It isn’t just the increasing cost of health insurance, but the tax on your time when a health system of byzantine complexity requires you to waste hours to get a simple referral or get a claim paid. Middlemen and algorithms, both in the business of denying claims, are a direct cost to the system and a source of rising out-of-pocket prices to patients. If insurance doesn’t pay, you do. These middlemen also function as a drain on doctor time and thus a tax on doctors’ incomes, as well as a debasement of medical services
In this special issue of the Prospect, we take stock of several hidden drivers of rising costs. David Dayen explores all the ways that technology allows sellers of any product that uses the internet to take advantage of surveillance capitalism to personalize prices and charge more than the market price that would be produced by ordinary supply and demand. It’s another case of monopoly pricing power, facilitated by invasive technology.
The remedy for opportunistic price hikes in so many sectors is the resurrection of antitrust.
As Emma Janssen writes, plutocracy is a driver of the affordability crisis. The top 10 percent of income earners now do close to half of the spending, by some estimates. This has led to “premiumization,” where airline seats, concert tickets, and even staple goods are priced for wealthier people because they are the primary buyers. That in turn drives prices higher for everyone else, as anyone who buys a ticket to a concert or a sporting event appreciates. Antitrust policy has thus far failed to curb obvious abuses by middlemen ticket sellers. Paul Starr writes in a sidebar that these trends invert the 20th-century pattern of affordable culture, beginning with nickel movie tickets and cheap bleacher seats.
As the concert ticket example shows, middlemen are drivers of the affordability crisis. As Whitney Curry Wimbish writes, across the economy, from pharmaceuticals to real estate to meatpacking and more, middlemen sit in between suppliers and customers and squeeze out a layer of profit for themselves, taking advantage of their knowledge of industries and typically concentrated control of the supply chain.
Regulatory capture, as James Baratta points out, is another source of price increases. Baratta’s focus is on electricity rates, and the failure of state public utility commissions to protect ratepayers from extractive price hikes based on dubious economic models used by utility companies. There is an even more subtle and insidious version of regulatory capture, in which regulations themselves are used to enforce industry’s anti-competitive strategies.

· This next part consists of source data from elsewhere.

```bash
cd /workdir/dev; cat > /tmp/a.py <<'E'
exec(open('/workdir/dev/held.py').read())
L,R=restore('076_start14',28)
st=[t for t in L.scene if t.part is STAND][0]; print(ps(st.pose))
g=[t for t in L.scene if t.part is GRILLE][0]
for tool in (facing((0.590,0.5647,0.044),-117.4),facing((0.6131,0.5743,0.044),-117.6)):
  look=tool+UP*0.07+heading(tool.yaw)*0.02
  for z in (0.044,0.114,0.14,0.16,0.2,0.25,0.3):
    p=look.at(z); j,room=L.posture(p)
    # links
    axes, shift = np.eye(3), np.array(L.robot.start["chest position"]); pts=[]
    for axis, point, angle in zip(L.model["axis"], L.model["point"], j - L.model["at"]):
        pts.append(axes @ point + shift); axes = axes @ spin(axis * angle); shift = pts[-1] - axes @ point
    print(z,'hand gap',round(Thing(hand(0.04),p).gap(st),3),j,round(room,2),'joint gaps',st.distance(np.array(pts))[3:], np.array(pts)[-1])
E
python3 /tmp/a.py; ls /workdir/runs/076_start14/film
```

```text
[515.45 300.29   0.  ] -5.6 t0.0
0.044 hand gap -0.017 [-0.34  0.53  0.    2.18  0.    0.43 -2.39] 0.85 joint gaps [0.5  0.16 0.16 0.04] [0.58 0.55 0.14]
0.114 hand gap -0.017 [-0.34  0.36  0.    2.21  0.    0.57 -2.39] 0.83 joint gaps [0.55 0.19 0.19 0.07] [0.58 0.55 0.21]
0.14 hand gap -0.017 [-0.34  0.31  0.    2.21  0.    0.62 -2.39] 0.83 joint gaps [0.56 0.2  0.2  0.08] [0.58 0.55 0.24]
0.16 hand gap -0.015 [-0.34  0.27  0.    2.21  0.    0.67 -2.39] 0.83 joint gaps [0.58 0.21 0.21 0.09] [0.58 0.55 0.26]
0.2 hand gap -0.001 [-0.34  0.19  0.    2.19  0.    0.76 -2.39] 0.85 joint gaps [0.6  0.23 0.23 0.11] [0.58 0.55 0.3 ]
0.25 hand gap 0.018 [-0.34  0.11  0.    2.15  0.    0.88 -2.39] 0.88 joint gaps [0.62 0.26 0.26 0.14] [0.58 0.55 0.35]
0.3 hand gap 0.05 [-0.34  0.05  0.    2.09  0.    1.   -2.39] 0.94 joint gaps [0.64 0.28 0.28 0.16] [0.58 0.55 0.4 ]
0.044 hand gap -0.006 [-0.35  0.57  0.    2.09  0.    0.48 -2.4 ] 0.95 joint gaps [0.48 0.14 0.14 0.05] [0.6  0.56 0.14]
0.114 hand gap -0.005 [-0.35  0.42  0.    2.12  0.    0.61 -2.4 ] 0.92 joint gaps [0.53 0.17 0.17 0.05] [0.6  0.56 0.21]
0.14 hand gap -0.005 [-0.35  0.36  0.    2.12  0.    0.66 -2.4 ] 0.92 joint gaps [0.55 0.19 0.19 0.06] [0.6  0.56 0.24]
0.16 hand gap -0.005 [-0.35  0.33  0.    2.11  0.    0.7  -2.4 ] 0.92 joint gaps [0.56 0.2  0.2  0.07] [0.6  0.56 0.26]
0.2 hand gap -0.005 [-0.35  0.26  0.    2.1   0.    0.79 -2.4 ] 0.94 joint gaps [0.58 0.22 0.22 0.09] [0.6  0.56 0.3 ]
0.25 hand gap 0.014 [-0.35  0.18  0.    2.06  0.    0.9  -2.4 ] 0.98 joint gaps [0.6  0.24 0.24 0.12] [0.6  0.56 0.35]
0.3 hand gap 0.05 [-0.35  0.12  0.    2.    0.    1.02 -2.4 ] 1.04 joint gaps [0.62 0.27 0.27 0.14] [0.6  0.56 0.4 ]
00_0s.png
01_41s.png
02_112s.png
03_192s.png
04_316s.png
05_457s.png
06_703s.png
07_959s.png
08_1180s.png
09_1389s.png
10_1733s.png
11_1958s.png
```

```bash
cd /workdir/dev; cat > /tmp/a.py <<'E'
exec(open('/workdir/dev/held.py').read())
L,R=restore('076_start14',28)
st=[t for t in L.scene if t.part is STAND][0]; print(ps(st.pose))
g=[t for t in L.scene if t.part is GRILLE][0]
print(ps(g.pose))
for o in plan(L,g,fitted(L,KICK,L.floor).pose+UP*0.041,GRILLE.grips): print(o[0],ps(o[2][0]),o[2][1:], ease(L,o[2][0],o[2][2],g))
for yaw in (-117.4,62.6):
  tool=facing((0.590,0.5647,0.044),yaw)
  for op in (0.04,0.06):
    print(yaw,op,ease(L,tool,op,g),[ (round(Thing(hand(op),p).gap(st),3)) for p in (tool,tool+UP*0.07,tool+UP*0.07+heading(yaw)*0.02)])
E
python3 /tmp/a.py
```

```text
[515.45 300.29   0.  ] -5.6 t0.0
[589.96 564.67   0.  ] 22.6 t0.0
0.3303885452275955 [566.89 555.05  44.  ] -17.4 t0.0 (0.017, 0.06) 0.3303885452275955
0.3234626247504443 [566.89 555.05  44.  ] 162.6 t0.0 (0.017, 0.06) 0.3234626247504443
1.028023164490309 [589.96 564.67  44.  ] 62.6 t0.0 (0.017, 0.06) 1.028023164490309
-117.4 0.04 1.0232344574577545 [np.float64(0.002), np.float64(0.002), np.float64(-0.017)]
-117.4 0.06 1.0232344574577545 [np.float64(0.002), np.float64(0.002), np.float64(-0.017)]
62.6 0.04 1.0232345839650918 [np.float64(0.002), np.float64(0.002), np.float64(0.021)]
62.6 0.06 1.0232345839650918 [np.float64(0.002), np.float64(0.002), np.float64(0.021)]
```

As Cory Doctorow observes in his indispensable book Enshittification (reviewed in our October issue), far more sinister than traditional regulatory capture is regulatory fusion, in which industry designs laws and rules to thwart competition and raise profits. Using provisions of the industry-written 1998 Digital Millennium Copyright Act, Apple makes it a copyright violation for technicians to use non-Apple parts for most repairs to Apple products. The preposterous doctrine is that if an inferior non-Apple part caused the product to fail, that could reduce consumer confidence in Apple’s brand. There is even a name for this doctrine: tarnishment.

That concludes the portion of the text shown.